Benchmark methodology

How we measure OCR accuracy.

Accuracy claims are only as good as the methodology behind them. Every figure on the License Plate OCR page comes from a single public, reproducible benchmark run — here is exactly how it was measured.

Results — July 2026, no location hints
100% plate detection 96.4% exact plate reads 98.7% character accuracy 98.8% on high-confidence reads median processing under 50 ms

The benchmark

We evaluate on the OpenALPR public US benchmark — 222 real-world images of US plates in the wild: highways, parking lots, varied angles, lighting and distances. It is the industry-standard set commercial ALPR vendors quote, which makes our numbers directly comparable. The run was measured in July 2026 with no location hints: every image was scored cold, with no state_suggestions prior — the hardest configuration, and the one your accuracy can only improve on.

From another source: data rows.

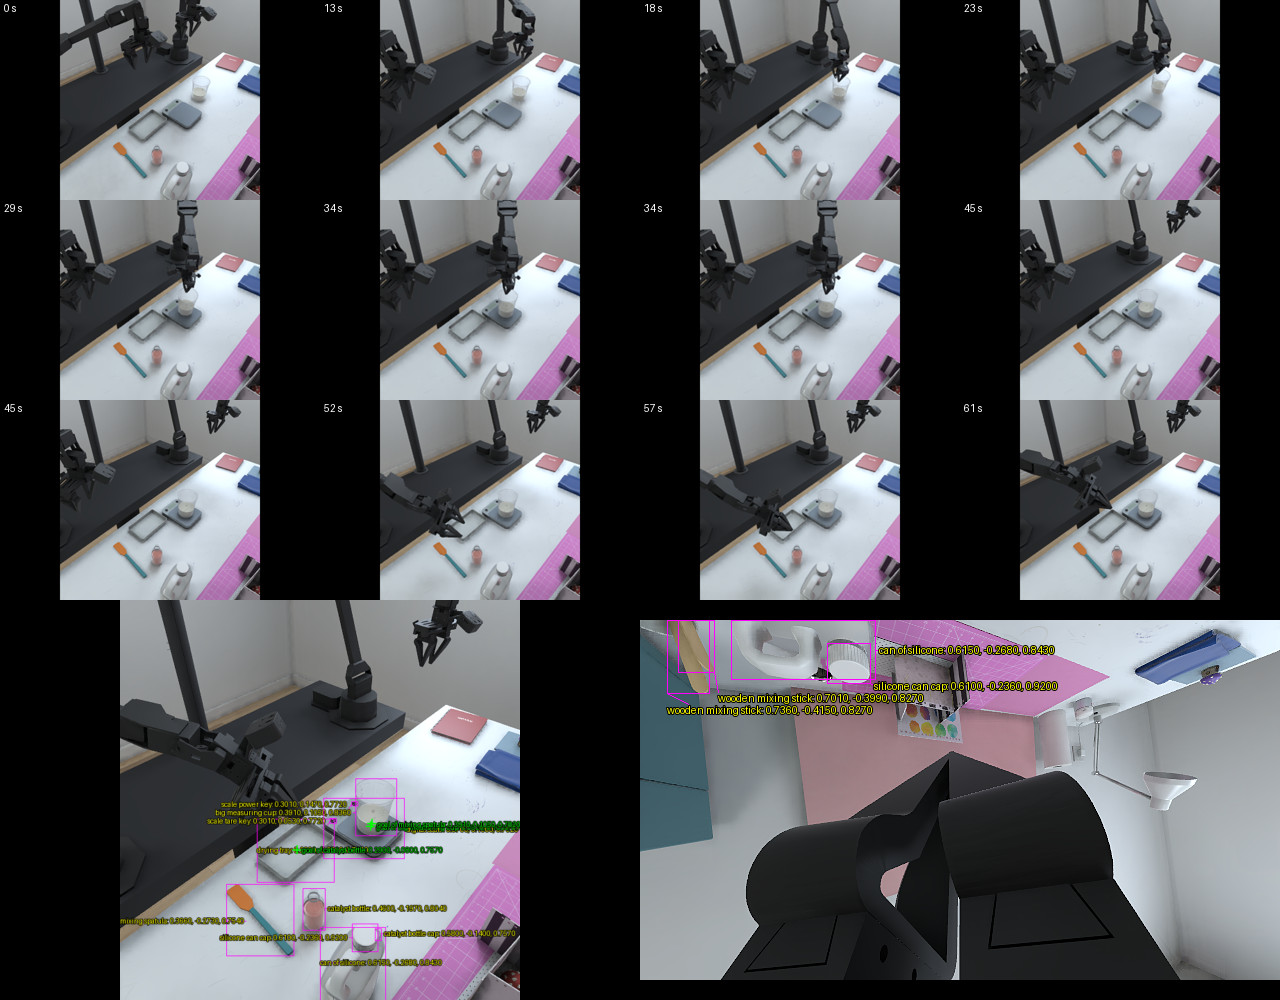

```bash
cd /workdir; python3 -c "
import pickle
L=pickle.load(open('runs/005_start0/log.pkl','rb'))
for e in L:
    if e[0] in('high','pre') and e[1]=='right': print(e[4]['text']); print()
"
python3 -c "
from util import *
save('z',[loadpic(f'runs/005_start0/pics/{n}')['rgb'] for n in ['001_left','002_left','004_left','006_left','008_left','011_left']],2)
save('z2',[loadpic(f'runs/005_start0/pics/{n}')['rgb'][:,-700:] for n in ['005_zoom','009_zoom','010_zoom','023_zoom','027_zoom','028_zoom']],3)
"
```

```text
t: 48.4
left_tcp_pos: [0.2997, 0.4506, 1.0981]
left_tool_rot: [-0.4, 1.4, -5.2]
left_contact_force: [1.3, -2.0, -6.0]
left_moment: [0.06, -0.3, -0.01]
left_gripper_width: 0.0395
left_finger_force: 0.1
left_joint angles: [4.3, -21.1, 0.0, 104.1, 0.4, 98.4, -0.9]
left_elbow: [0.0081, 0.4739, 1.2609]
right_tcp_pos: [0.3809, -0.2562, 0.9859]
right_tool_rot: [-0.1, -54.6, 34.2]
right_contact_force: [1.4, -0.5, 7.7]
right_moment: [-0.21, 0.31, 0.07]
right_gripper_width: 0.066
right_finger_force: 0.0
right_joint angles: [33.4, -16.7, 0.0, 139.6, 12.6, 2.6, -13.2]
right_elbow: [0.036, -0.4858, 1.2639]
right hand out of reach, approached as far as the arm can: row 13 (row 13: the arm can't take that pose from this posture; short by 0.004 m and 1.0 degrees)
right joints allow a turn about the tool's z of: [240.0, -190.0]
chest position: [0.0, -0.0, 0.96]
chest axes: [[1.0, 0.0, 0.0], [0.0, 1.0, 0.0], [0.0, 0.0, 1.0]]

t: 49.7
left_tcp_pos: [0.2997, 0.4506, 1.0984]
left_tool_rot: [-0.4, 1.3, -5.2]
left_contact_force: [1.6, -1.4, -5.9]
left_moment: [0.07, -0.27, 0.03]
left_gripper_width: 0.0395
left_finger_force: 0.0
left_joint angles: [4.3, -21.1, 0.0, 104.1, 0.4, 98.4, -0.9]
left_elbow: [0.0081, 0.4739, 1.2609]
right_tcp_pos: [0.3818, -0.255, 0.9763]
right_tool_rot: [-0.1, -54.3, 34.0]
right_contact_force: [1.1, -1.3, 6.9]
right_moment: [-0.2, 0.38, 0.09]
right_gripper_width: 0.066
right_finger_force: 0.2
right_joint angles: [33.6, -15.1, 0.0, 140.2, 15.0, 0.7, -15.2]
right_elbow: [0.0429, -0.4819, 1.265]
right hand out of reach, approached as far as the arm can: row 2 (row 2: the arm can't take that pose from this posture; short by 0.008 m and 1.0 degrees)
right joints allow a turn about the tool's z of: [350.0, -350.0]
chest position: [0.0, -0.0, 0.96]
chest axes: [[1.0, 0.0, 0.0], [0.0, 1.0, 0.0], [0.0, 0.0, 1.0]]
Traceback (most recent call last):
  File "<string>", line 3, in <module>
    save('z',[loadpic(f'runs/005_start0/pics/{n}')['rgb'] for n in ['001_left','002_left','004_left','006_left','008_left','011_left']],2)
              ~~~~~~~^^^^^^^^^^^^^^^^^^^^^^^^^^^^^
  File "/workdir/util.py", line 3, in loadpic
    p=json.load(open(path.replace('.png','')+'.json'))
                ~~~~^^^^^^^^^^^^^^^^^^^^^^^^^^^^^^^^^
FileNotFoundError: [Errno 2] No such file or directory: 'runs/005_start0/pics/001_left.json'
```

Scoring convention: O and 0

The letter O and the digit 0 are scored as equivalent, the standard industry convention — they are visually identical on most US plate dies, and many DMVs treat them as interchangeable. Scored strictly, with O and 0 counted as distinct characters, exact plate reads are 95.0%. Both figures are reported by the evaluation harness on every run.

Ground-truth corrections

Two of the benchmark's 222 labels are wrong. After manual inspection of the original images, we corrected them — and rather than silently editing the benchmark, the corrections are published alongside our evaluation harness so any run is reproducible and auditable:

wts-lg-000085.jpg 5DJ0529 BDJ0529 (the leading glyph is definitively a B)
wts-lg-000159.jpg 59E21P1 59321P1 (the third glyph is a 3, not an E)

Evaluation-only — never trained on

The benchmark is used strictly for evaluation. Its images are excluded from all training data, so these figures measure how the system generalizes to plates it has never seen — not how well it memorized a test set.